Older blog entries for lloydwood (starting at number 85)

13 Apr 2010 (updated 13 Apr 2010 at 16:48 UTC) »
I blinked.

Although NTT DoCoMo removed some HTML tags, it also added some new ones. The <blink> tag makes text turn on and off.

-- Andrew S. Tanenbaum, Computer Networks, 4th edition, section 7.3, p. 669, Prentice Hall.

Louis J. Montulli II disagrees about the origins of <blink>, of course. And Tanenbaum follows that with an introduction to WAP.

It's entirely fair to say that the fourth edition of Computer Networks could be better, though it's perhaps not as poor as the third edition. I think the second edition provides a graceful introduction to the importance of networking layering, even if it is somewhat OSI-centric, and that it is much better for learning about fundamental principles of networking. The second edition is timeless. The fourth, not so much. But then it's trying to cover much more ground.

Gnome again, Gnome again, jiggety jig

I've previously discussed my success in filing Gnome bugs. I filed a report on a trivial coding error with GIMP plugins - pretty basic beginner shell- script quoting-variable problems - to be told that I'd need to fix it myself.

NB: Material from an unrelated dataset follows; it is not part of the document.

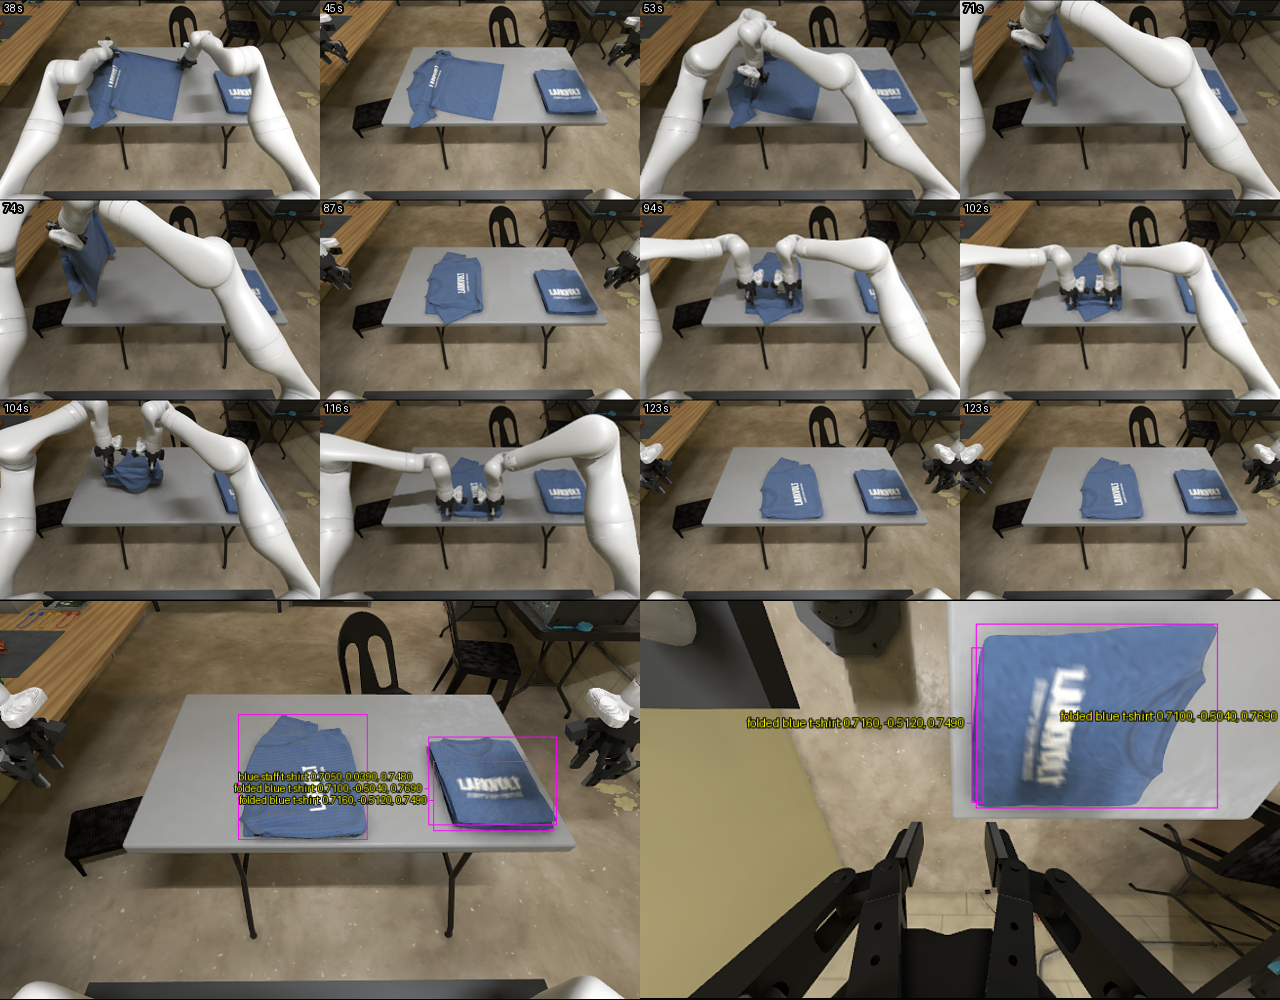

So I looked at developing for GIMP. The GIMP developer documentation currently says GIMP development is done using CVS. Apparently that's no longer true, and it's now done using git, after skidding through subversion somewhere along the way. And their documentation hasn't been updated. I couldn't find out why the code management toolset was changed, but I imagine fashion has an awful lot to do with it.

So. "We won't fix your bug, and we won't update our documentation to tell you how to become a GIMP developer so you can fix it yourself." Awesome.

Well, so much for me contributing to GNOME. All hail the magic sharing pixie dust power of open source!

6 Dec 2009 (updated 6 Dec 2009 at 23:56 UTC) »

I released SaVi 1.4.3 today; just a six-monthly minor update staying current with distributions, and checked to work on Mac OS X Snow Leopard, Fedora 12, and Ubuntu 9.10.

Sourceforge's admin interface has changed a lot since my last update, and not necessarily for the better. Figuring out the file release widget took some doing.

SaVi

As I'm now finding myself with free time, I played a little with my SaVi satellite visualization software to bring it uptodate with compilers and platforms, and pushed out a SaVi development update.

In doing this, it was interesting to discover that:

  • the Mac OS X menu breakage in 10.5 Leopard's Tk 8.4.7 is fixed in 10.6 Snow Leopard and Tk 8.5.7. SaVi finally has the look and feel of a bona fide Mac app, albeit one that requires XCode, being compiled, and being launched from the command line. Tk's infinite looping when listboxes are too large is fixed too. Should I somehow specialcase for 10.5?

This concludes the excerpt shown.